La piccola Laila, morta di freddo in Siria - Foto da Syrian network for human rights
È morta assiderata a un anno e mezzo tra le braccia del padre che cercava di portarla a piedi in ospedale da un campo profughi improvvisato, nel nord ovest della Siria, vicino al confine con la Turchia.
Iman Mahmoud Laila viveva con la famiglia in una tenda - racconta il Syrian Network for Human Rights - in un campo di accoglienza profughi vicino al villaggio di Màrata, nel governatorato di Aleppo. Con il freddo pungente di questi giorni, in un alloggio precario senza riscaldamento, si è ammalata e ha accusato problemi respiratori. Il padre ha deciso di andare a piedi all'ospedale Al-Shifa di Afrin, a un paio d'ore di cammino, dove però è arrivata senza vita all'alba del 13 febbraio. L'uomo ha avvolto sua figlia in una coperta e l'ha tenuta stretta nel vano tentativo di proteggerla dal congelamento. Secondo quanto affermato dai medici, la bambina è morta per il freddo. Iman e la sua famiglia erano sfollati dalla città di Hamouriya, nella Ghouta orientale, nel governatorato di Damasco.

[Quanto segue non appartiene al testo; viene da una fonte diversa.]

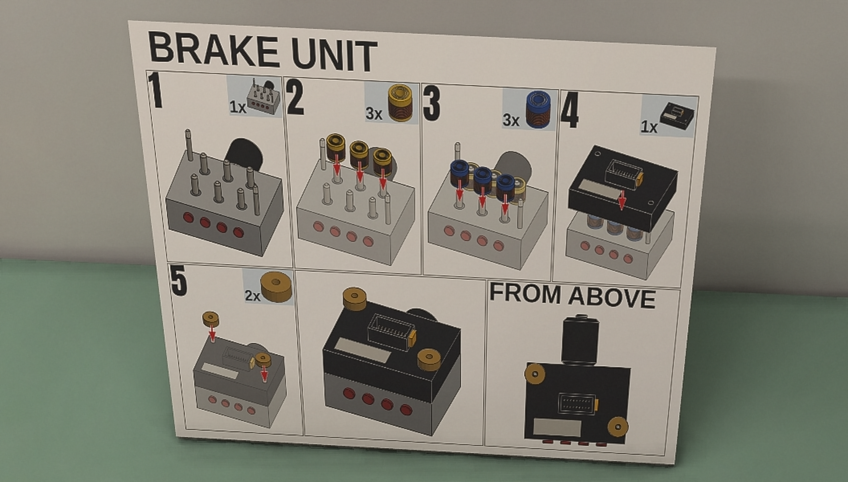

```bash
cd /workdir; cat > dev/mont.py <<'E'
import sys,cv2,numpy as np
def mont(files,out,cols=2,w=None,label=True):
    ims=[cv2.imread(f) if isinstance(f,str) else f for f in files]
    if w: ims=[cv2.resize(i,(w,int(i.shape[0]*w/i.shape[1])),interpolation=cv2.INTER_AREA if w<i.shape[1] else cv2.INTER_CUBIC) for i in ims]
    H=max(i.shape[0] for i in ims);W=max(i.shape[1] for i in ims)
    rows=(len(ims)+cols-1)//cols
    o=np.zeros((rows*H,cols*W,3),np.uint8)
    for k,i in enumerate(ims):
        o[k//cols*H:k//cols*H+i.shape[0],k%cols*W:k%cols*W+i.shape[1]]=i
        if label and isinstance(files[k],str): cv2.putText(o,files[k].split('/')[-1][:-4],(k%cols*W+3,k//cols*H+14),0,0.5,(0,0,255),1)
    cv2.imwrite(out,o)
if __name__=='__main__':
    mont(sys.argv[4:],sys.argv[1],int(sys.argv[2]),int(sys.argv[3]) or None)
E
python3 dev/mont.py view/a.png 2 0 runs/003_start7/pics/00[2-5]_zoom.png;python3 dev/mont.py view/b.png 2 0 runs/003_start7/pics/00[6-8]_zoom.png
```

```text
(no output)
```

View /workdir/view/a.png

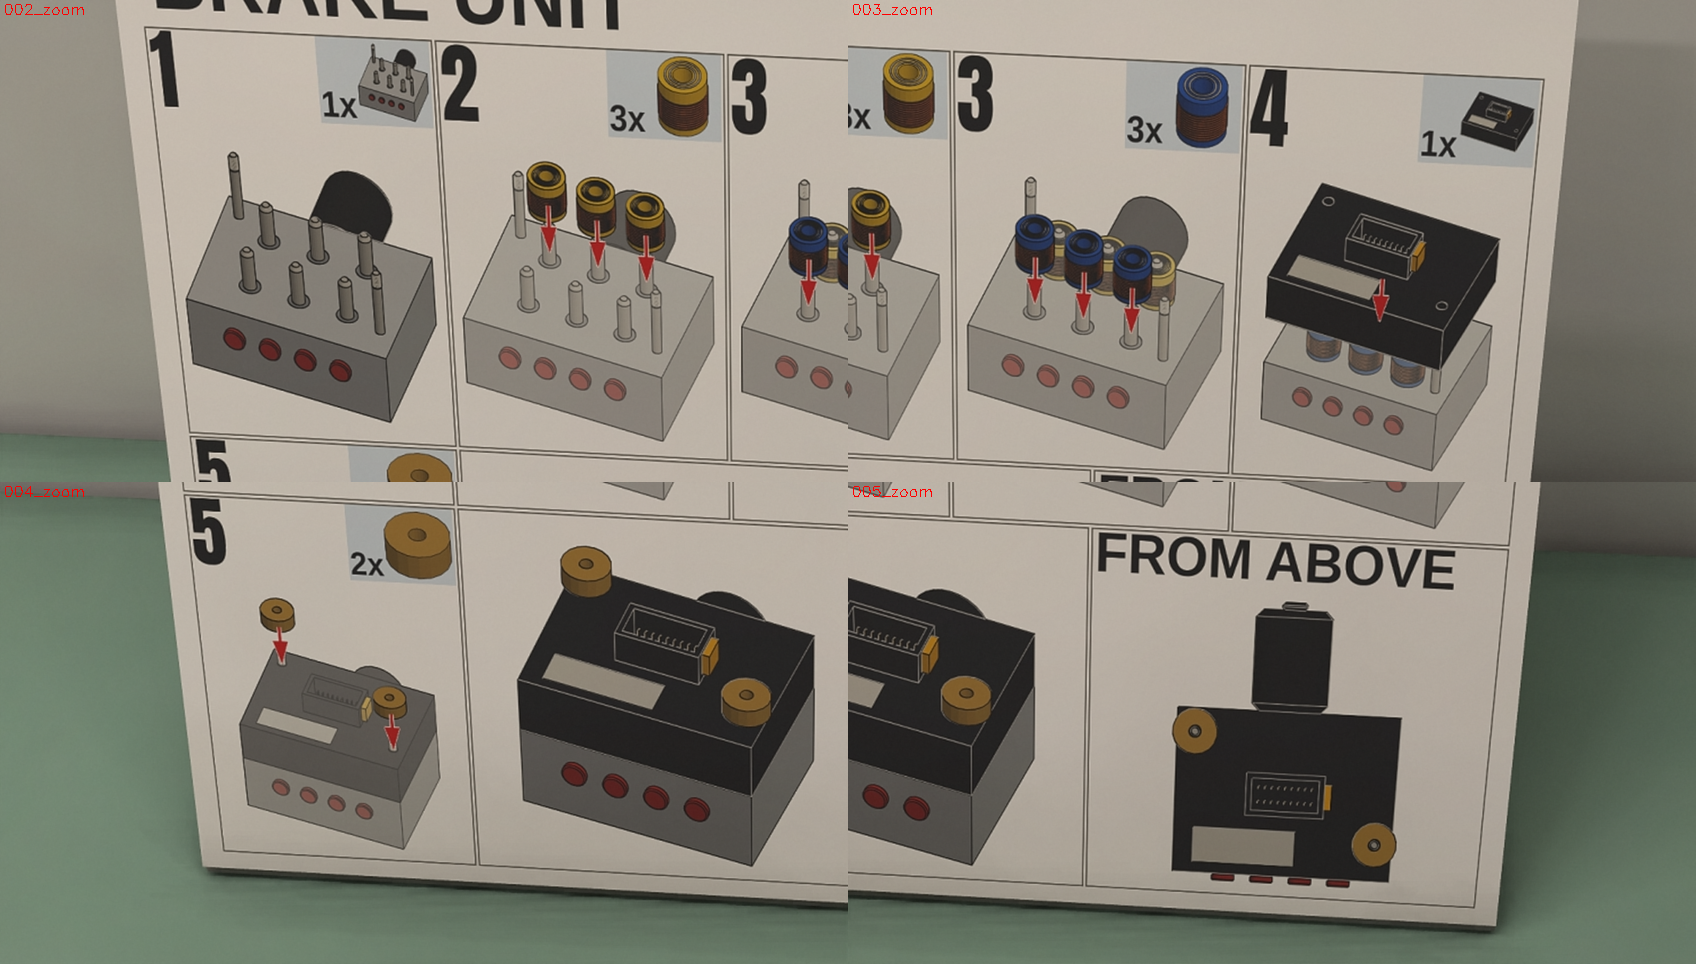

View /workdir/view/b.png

La storia di Iman è anche quella di Abdelwahhab, un altro neonato morto assiderato nei giorni scorsi nella vicina regione di Idlib. E quella di altri 123 bambini siriani uccisi dai gelidi inverni nel corso degli ultimi otto anni di guerra, secondo quanto riferito dalla Rete siriana per i diritti umani.
La Siria ormai è una polveriera pronta a esplodere, con il nord in ebollizione. Una situazione che per Mosca sta diventando sempre più difficile da gestire e dove soprattutto a pagare le spese è la popolazione civile. Oggi a diventare incandescente è stata la zona di Aleppo. A distanza di poche ore è arrivata la notizia che a ovest della città 8 persone, fra cui donne e bambini, sono state uccise da raid aerei e colpi di artiglieria russi e siriani. All'orrore della guerra, si aggiunge l'inclemenza della natura, con la morte per assideramento della piccola Leila.
Nulla però che possa fermare il conflitto. L'Osservatorio nazionale per i diritti umani in Siria ha comunicato che un elicottero dell'esercito governativo siriano è stato abbattuto dalle forze della Mezzaluna. Appena tre giorni fa si era verificato un episodio analogo, che aveva irritato, e non poco, Mosca, tanto che il presidente russo, Vladimir Putin e l'omologo turco, Recep Tayyip Erdogan si erano sentiti telefonicamente. Secondo fonti sul terreno, le truppe di Assad ora sono avanzate in alcuni distretti a sud-est di Aleppo. Situazione poco tranquilla anche a Damasco, doce sempre ieri tre militari siriani e quattro pasdaran iraniani sono stati uccisi da un raid nei pressi dell'aeroporto.
L'attacco è stato attribuito a Israele, ma non è stato possibile avere nessuna conferma ufficiale. Il premier, Benjamin Netanyahu, in piena campagna elettorale, ha chiosato sulla faccenda, non senza un filo di sarcasmo, ipotizzando che ad attaccare potesse essere stato il Belgio, ma solo per polemizzare con la decisione di Bruxelles di invitare davanti al Consiglio di sicurezza dell'Onu una Ong palestinese. La situazione è sempre più seria, soprattutto nella zona di Idlib. Una città importante, che, se cadesse
definitivamente nelle mani del presidente siriano, Bashar al-Assad, gli consegnerebbe anche la vittoria della guerra. Ma soprattutto, porrebbe fine ai piani della Turchia di creare una sua zona di influenza proprio in questa regione. Proprio per questo Ankara non vuole rinunciare al presidio del territorio, utilizzando come motivazione ufficiale la lotta al terrorismo. Il ministero della Mezzaluna negli ultimi giorni ha colpito almeno 63 soldati siriani, fra quelli uccisi, feriti o arresi. Tutto per rispondere a due bombardamenti nelle ultime due settimane che sono costati la vita a 14 soldati turchi. Ankara vuole che le truppe lealiste indietreggino dai 12 check point, fissati da un accordo fra Russia e Turchia, alcuni dei quali sono stati attaccati dalle forze
di Assad.
Mosca è preoccupata per le mire espansionistiche di Ankara e con l'Iran è anche il maggior sostenitore di Bashar al-Assad. Stando al portavoce del Cremlino, Dmitry Peskov, i contatti fra le due sponde del Mar Nero continuano. I due ministri degli Esteri, Serghei Lavrov e Mevlut Cavusoglu, dovrebbero incontrarsi alla Conferenza sulla sicurezza di Monaco, iniziata oggi e che terminerà domenica.